Steve Conn, a Detroit resident and a former Detroit teachers union president, attended the meeting to oppose the flights.

“We are determined to stop our airport, the people’s airport, because that’s what it is, from being used to allow ICE to kidnap people and bring them to Texas or El Salvador,” Conn said.

“The governor is appointing the people who make these decisions. No, we are not going to have it.”

One airport authority board member, Marvin Beatty, vice president of community and public relations for the Hollywood Casino at Greektown, told The News after the meeting that he is sympathetic to the protesters’ concerns.

“I in no way support ICE and its efforts,” said Beatty, who was Detroit’s first Black deputy fire commissioner and was appointed to the airport board by Wayne County Executive Warren Evans. “It is not a practice of the board to speak, but I have been a freedom fighter my whole life. To watch people be treated this way is disrespectful, and it’s wrong.”

The companies that operated the ICE charters were Eastern Air Express, Global Crossing Airlines, Key Lime Air and Avelo Airlines. Most of the flights were operated by Eastern Air Express, which is based in Kansas City, Mo.

Avelo was the target of a successful pressure campaign, recently ending its contract with ICE after a public backlash over its deportation flights. Avelo spokesperson Courtney Godd told The News that the airline ended its ICE program after it “did not deliver enough consistent and predictable revenue to overcome its operational complexity and costs.”

Mark Schwartz, an attorney with the Troy-based law firm Driggers, Schultz & Herbst, told The News on Tuesday that preventing ICE contractors from using the airport would amount to discriminating against carriers based on the purpose of the flights, which airports cannot do if they receive federal funding.

“As long as the charter operator is operating legally, the airport authority can’t stop the flights,” said Schwartz, a certified specialist in aviation law, as well as a pilot and flight instructor.

But Jessi Hanson-DeFusco, a public policy professor at Lawrence Technological University, warned airport authority board members at Wednesday’s meeting that the county could face legal issues stemming from the role of Metro Detroit airports in the deportation process.

Hanson-DeFusco said that under federal law, anyone who comes through the airport and experiences personal injury at the hands of ICE agents could sue the airport or Wayne County.

“As the lawsuits start to increase, I hope you’re ready for the financial implications,” DeFusco told the board.

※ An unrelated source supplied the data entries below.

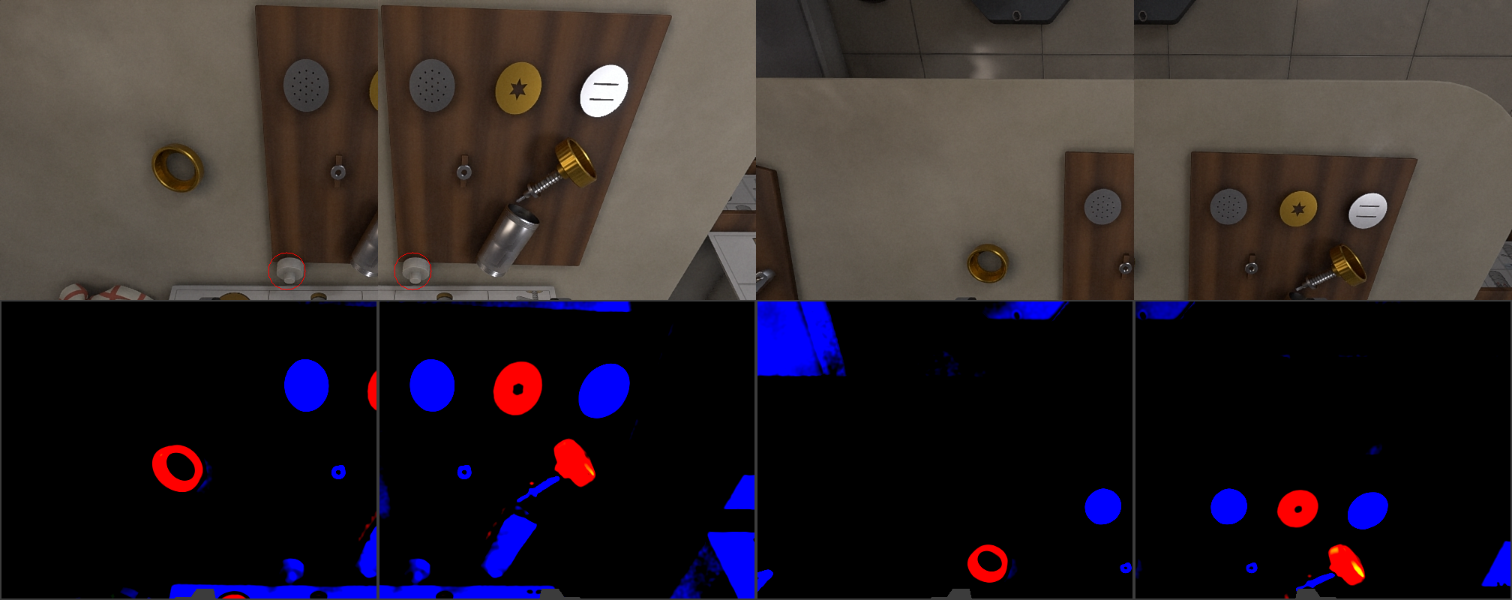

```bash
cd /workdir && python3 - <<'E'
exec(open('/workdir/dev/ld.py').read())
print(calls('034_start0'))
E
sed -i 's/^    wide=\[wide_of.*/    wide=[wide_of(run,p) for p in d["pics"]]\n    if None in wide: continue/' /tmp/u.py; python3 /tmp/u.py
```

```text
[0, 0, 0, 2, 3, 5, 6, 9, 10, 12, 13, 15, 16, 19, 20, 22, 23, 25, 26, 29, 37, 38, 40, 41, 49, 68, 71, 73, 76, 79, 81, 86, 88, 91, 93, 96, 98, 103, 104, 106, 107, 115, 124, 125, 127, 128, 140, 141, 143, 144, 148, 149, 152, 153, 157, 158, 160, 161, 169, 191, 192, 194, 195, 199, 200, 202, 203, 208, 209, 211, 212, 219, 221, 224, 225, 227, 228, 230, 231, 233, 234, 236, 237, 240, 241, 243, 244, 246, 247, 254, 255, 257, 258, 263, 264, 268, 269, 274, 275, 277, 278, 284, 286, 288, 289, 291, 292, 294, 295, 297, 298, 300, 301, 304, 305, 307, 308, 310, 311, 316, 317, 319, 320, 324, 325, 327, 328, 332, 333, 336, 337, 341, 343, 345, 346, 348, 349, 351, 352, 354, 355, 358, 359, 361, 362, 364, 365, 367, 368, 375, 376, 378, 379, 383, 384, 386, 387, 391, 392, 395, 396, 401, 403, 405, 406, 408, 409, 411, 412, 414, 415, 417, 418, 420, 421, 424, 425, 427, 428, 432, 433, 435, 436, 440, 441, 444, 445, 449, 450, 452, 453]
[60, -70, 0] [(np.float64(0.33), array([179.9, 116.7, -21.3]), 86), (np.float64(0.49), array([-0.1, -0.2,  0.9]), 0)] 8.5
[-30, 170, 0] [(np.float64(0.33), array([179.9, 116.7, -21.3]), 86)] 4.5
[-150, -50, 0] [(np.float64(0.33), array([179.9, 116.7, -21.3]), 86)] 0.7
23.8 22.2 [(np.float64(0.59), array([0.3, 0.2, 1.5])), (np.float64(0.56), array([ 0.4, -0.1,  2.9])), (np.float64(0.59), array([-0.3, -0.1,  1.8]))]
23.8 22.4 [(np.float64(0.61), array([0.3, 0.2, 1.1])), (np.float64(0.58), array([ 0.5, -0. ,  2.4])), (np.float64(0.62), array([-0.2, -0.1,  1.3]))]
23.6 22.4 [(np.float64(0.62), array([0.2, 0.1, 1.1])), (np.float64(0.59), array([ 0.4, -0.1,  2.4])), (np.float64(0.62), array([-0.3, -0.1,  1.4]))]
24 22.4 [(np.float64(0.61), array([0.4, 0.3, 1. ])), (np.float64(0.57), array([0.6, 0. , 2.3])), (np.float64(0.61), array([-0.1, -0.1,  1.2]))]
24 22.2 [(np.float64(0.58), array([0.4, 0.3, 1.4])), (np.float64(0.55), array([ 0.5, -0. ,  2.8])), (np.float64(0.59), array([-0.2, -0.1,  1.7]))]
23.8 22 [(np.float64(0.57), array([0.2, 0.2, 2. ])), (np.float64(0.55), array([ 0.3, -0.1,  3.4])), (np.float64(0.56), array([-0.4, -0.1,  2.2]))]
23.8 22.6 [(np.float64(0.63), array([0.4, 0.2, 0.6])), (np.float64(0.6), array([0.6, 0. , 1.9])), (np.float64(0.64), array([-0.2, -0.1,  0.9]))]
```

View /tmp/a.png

Wednesday’s WCAA board meeting was the first of the year. The independent, seven-member board oversees the airport authority, which is responsible for managing and operating the Detroit Metropolitan Wayne County Airport and Willow Run Airport.

Members are appointed by the Wayne County executive, governor and the Wayne County Commission to terms between two and eight years long.

Dennis Archer, Jr., a Detroit investor and son of ex-Detroit Mayor Dennis Archer, chairs the board. He was absent Wednesday. The board’s vice chair, Michael Ajami, a Michigan assistant attorney general, was elected the authority’s new chair during the meeting.